You seem dead set on scaling the wall when there's a perfectly good ladder hanging right off it. Stop killing yourself on a contract so you can earn the right to kill yourself on a startup project that will very likely fail (they all do). Engineer a solution to your current problem ("people will pay my company $8000/week to do something and I am currently the only person in my company"). That has to be easier than trying to figure out how get "liftoff" with a "1 year runway". Sheesh.

what kind of consulting work did you do?
I do something tangentially related to data-warehousing.
True Story: One of the first startups I ever joined had a consulting business. I was employee number 12. 4 of the employees were bringing in enough revenue to fund the whole company while we developed the main product.

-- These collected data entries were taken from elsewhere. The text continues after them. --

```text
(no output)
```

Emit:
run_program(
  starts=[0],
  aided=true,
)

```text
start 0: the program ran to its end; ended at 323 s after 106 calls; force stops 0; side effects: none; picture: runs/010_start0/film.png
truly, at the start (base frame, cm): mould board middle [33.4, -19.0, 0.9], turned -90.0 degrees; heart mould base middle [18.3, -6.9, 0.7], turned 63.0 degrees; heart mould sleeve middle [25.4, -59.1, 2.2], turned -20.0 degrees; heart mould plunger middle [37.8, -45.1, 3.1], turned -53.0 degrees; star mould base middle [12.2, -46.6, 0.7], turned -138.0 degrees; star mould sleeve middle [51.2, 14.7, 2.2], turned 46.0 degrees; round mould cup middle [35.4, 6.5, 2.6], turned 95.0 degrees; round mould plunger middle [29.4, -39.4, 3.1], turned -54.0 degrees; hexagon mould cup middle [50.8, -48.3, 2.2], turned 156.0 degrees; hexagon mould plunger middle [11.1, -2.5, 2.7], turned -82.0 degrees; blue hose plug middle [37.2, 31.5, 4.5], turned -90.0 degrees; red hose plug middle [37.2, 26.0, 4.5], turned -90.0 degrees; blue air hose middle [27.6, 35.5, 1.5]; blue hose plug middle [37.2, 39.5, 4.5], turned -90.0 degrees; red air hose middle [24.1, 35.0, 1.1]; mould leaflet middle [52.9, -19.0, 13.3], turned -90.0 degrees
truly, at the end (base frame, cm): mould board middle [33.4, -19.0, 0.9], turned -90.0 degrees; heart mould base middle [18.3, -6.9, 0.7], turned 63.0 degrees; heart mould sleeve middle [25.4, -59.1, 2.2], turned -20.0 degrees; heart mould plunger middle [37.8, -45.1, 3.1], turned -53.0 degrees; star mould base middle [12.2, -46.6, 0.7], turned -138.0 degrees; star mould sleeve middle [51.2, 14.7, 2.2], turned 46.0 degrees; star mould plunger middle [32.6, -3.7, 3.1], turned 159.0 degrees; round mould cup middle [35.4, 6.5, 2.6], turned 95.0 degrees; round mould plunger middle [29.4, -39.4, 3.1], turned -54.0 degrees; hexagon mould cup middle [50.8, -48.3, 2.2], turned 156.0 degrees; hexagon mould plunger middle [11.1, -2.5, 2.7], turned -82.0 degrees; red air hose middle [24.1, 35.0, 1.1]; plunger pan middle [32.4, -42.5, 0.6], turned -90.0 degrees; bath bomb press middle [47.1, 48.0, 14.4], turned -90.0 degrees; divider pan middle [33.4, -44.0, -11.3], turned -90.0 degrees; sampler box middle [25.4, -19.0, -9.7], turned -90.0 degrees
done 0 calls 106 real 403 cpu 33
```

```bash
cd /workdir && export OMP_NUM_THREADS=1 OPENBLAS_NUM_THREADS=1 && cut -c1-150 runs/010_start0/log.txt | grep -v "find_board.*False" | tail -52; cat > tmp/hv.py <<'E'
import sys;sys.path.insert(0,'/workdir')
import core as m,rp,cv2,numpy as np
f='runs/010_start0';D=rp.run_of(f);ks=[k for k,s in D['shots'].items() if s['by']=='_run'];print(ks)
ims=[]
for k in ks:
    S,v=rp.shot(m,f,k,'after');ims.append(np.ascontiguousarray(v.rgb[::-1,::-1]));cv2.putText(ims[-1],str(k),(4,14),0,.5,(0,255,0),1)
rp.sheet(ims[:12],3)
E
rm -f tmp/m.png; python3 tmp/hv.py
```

We started talking to investors, and the first thing they said was "We won't consider you if you keep the consulting business, shut it down."

So the company shut down the consulting business. This meant that we were now on the clock.

The investors then waited until we were just about to go under and offered us a bridge loan....on their terms. No negotiating power.

Then finally, they closed the first round of VC.

Needless to say the company capitulated on all the terms of the term sheet for that first round.

Later, it turned out that we were ahead of the market by about 5 years.

So, the company failed because they listened to investors who gave them bad advice. The advice was useful for getting better terms for the investors.

Now, what would have happened if they had not shut down the consultancy-- they could have negotiated good terms, and wouldn't have needed a bridge loan, and they could have hung on until the market took off. Might have been a delayed payoff for the investors, but 7-8 years is not that long to wait to get a home run, especially compared to the complete loss alternative.

IF the investors had invested what they did without the requirement to shut down the consultancy, then the company could have added the employees they wanted to, and had both the investment and the profits from the consultancy to invest in the primary product.

The end result would have been a better primary product and a better return for the investors.

Blanket advice is generally not good advice. Don't run a SEO consultancy when your primary product is videogames. But if you're primary product is videogames and you can fund much of your overhead with a few employees and a licensing deal for that engine, then it is a good thing. It is easy to tell if it makes sense if the income more than covers the cost of the employees dedicated to the "side" business. And reality is, this side business will often present opportunities or your main business and generally underwrite advancement of the main product on someone else's dime.

If you're a couple college kids and this is your first startup, then maybe you're not able to keep focus on the main business when you have customers for a consultancy.

But when they are aligned and the consultancy covers hiring extra manpower so that more total effort goes into the main business, then giving up the consultancy would be a bad advice.

So, if you can do a similar split with time-- where you spend 4 months consulting to cover expenses for 12 months, then you're in a position analogous to this company. In that case, it makes total sense and the advice to "never do consulting" is bad advice.

You'll be better off in your TC application or any other aspect of your business having those 8 months of free time to just work on the product... because you consulted for 4 months.

The alternative is likely keeping a day job the whole 12 months and not being able to focus on the startup.